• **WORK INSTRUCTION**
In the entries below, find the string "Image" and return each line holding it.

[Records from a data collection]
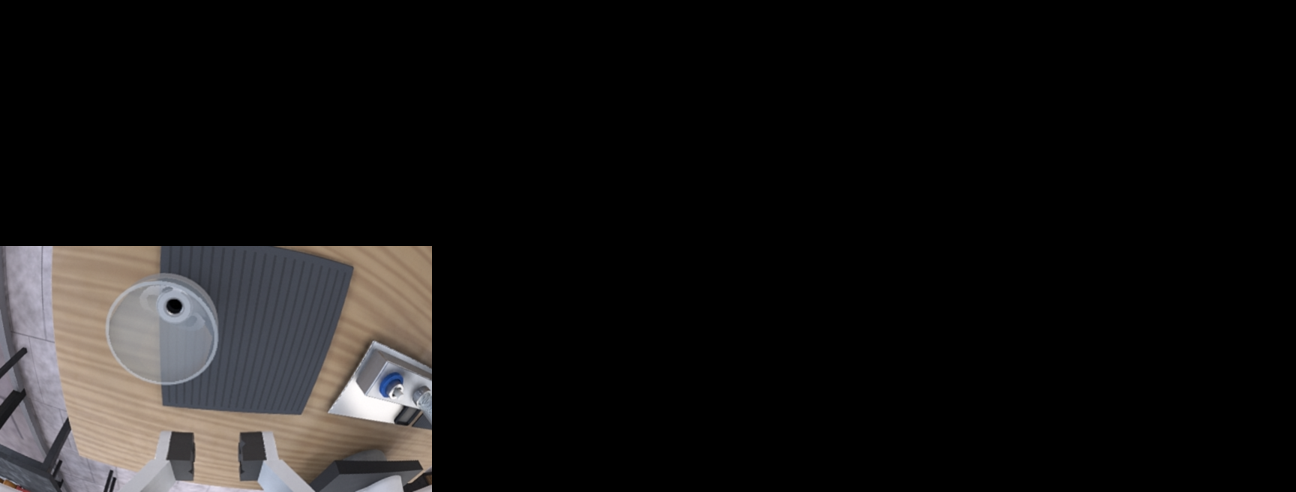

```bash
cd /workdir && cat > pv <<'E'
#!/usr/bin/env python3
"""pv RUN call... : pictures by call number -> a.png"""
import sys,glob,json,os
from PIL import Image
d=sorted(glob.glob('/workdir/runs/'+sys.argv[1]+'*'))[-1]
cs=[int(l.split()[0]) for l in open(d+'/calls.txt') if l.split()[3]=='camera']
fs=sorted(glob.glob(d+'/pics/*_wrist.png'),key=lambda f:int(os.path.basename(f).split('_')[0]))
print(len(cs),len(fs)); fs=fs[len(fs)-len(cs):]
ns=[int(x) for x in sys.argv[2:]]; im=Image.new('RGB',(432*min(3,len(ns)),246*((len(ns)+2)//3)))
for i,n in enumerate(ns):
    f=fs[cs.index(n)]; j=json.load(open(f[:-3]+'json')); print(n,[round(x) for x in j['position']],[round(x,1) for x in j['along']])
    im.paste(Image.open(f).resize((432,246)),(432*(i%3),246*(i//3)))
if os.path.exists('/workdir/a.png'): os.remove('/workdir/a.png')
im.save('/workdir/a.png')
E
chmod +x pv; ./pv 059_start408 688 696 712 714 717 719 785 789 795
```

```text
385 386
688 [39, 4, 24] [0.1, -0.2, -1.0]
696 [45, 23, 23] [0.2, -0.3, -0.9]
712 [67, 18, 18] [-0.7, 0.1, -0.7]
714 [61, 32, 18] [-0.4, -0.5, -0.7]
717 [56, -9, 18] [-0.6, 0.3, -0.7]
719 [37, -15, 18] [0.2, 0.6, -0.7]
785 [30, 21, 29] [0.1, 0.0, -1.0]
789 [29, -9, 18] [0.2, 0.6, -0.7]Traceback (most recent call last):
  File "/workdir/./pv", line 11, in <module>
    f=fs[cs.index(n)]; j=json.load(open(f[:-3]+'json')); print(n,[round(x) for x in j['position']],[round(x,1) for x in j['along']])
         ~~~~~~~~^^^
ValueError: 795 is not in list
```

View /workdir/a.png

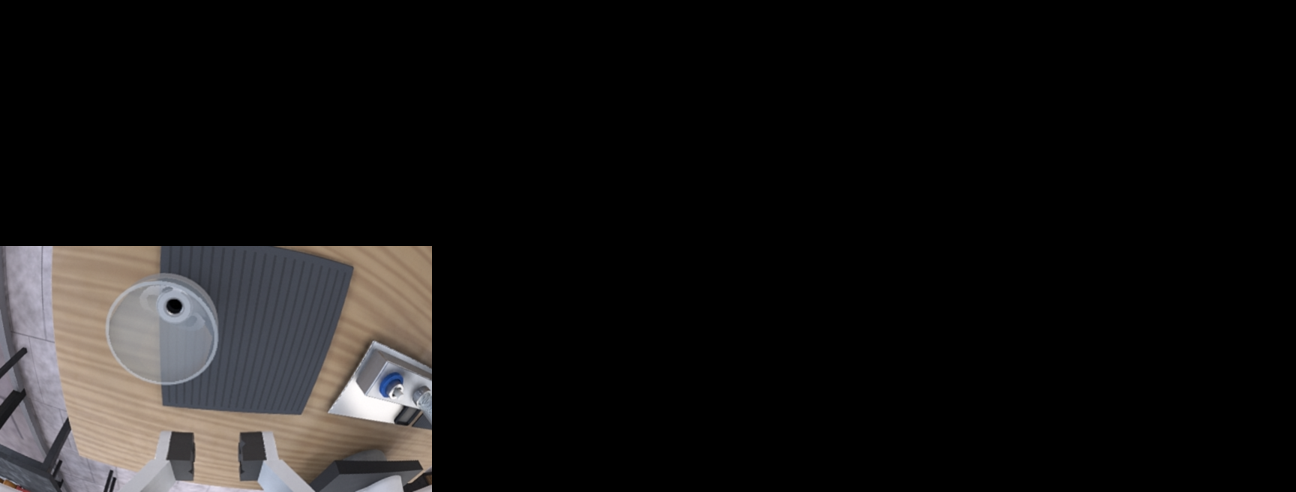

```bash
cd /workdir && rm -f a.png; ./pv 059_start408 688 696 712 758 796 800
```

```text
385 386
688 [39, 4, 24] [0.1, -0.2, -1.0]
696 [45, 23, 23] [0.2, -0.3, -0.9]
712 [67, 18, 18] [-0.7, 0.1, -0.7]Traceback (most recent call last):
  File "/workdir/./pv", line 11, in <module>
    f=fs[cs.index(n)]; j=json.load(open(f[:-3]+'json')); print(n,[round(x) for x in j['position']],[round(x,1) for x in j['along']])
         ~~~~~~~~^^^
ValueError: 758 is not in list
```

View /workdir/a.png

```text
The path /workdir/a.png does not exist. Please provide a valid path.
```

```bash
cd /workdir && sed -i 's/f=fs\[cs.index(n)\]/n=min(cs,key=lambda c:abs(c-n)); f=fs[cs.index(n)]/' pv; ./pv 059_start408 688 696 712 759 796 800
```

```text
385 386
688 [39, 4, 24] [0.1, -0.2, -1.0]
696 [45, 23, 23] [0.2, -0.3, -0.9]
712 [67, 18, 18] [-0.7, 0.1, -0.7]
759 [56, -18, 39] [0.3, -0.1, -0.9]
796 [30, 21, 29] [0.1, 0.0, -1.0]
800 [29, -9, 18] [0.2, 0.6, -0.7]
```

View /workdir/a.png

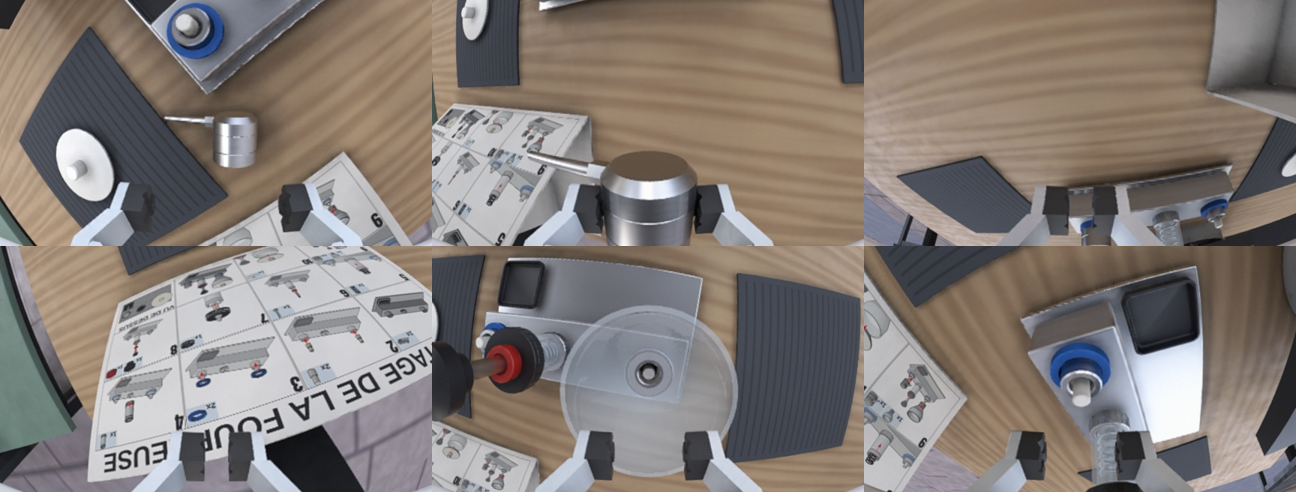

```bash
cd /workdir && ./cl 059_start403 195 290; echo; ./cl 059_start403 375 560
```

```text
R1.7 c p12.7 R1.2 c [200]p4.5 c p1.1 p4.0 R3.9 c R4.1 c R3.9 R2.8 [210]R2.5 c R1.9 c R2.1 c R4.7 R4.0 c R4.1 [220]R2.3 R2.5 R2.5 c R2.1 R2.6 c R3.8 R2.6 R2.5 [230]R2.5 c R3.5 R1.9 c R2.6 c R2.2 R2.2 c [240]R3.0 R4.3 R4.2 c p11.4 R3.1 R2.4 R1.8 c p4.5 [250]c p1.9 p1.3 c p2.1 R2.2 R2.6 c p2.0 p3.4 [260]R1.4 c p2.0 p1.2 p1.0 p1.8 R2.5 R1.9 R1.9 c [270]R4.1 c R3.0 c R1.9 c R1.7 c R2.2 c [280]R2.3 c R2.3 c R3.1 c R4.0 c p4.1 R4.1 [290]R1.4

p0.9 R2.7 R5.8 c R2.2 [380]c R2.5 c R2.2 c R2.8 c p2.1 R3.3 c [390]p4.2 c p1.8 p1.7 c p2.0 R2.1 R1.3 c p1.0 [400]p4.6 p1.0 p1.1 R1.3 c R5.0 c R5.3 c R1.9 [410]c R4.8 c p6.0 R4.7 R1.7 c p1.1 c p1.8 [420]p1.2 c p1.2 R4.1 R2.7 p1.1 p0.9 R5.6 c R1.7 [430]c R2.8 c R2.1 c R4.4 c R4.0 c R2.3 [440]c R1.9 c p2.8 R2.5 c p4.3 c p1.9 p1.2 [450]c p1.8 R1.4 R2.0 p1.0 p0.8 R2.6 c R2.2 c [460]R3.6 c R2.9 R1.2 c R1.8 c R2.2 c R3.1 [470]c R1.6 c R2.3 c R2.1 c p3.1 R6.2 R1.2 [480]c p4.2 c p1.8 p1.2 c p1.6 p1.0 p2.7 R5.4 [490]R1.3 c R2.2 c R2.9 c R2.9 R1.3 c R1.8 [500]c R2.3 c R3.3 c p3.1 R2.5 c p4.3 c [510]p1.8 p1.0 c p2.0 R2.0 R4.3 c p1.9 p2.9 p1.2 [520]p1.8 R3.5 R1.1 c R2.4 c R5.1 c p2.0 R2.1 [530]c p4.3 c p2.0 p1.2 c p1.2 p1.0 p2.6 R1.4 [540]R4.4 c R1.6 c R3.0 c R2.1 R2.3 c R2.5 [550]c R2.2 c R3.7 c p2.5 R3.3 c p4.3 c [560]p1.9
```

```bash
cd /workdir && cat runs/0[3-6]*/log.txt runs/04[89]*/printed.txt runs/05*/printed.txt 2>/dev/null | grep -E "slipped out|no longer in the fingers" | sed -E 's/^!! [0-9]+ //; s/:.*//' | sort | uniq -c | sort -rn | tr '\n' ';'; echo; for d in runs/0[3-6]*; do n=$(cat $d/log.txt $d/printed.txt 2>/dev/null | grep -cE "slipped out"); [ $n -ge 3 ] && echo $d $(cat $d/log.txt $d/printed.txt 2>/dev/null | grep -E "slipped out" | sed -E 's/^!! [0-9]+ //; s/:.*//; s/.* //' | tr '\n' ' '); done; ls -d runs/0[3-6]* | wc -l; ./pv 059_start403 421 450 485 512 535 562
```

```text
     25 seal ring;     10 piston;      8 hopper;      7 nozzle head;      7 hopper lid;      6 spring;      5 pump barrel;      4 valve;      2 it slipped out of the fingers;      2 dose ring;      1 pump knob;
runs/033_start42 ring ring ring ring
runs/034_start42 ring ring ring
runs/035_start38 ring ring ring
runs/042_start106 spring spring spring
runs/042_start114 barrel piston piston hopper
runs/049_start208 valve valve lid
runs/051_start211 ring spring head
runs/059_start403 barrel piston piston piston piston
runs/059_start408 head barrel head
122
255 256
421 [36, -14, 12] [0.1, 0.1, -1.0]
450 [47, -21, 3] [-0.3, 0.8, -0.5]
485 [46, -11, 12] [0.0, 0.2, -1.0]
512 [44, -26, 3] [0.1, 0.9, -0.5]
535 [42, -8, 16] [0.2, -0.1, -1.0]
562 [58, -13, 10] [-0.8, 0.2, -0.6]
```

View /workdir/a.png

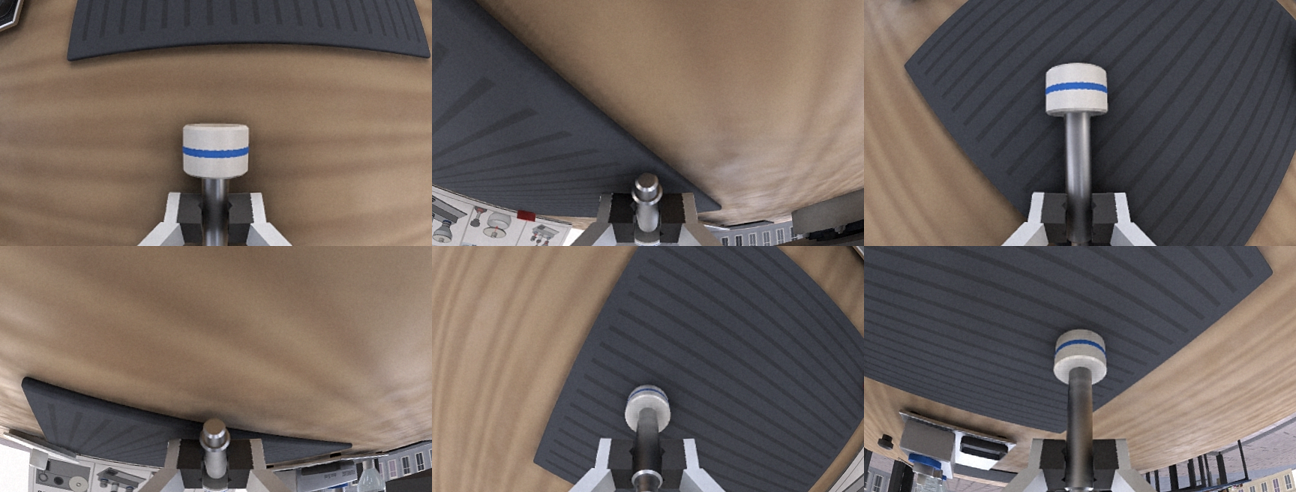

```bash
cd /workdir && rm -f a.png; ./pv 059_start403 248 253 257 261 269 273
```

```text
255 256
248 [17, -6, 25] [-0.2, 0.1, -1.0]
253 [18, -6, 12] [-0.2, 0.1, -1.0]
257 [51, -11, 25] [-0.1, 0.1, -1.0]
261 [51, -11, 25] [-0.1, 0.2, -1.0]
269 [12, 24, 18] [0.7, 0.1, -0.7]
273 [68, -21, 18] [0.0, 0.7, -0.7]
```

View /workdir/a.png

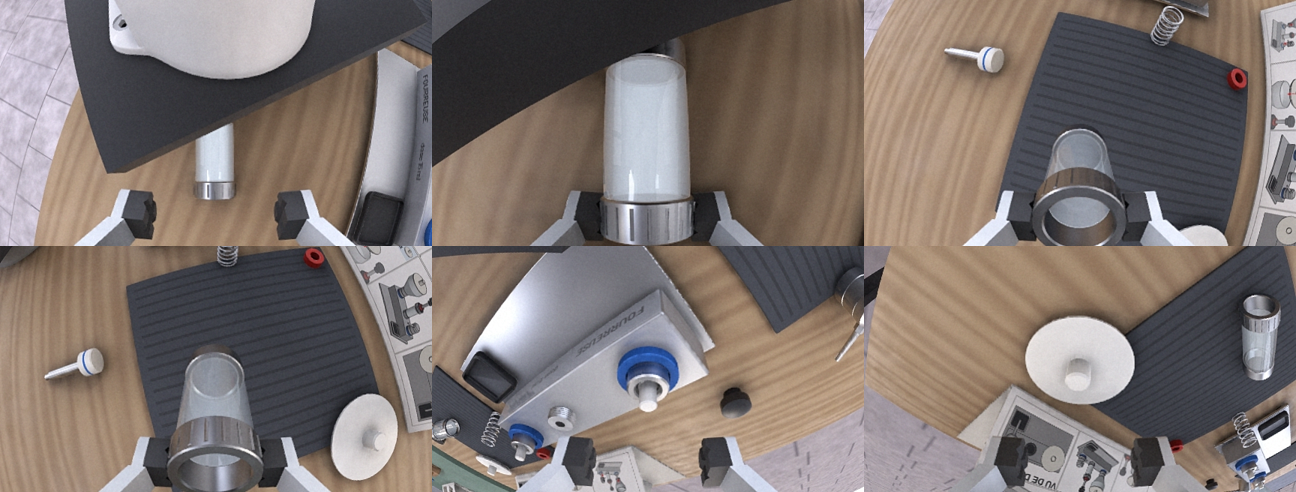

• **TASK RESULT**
from PIL import Image
ns=[int(x) for x in sys.argv[2:]]; im=Image.new('RGB',(432*min(3,len(ns)),246*((len(ns)+2)//3)))
    im.paste(Image.open(f).resize((432,246)),(432*(i%3),246*(i//3)))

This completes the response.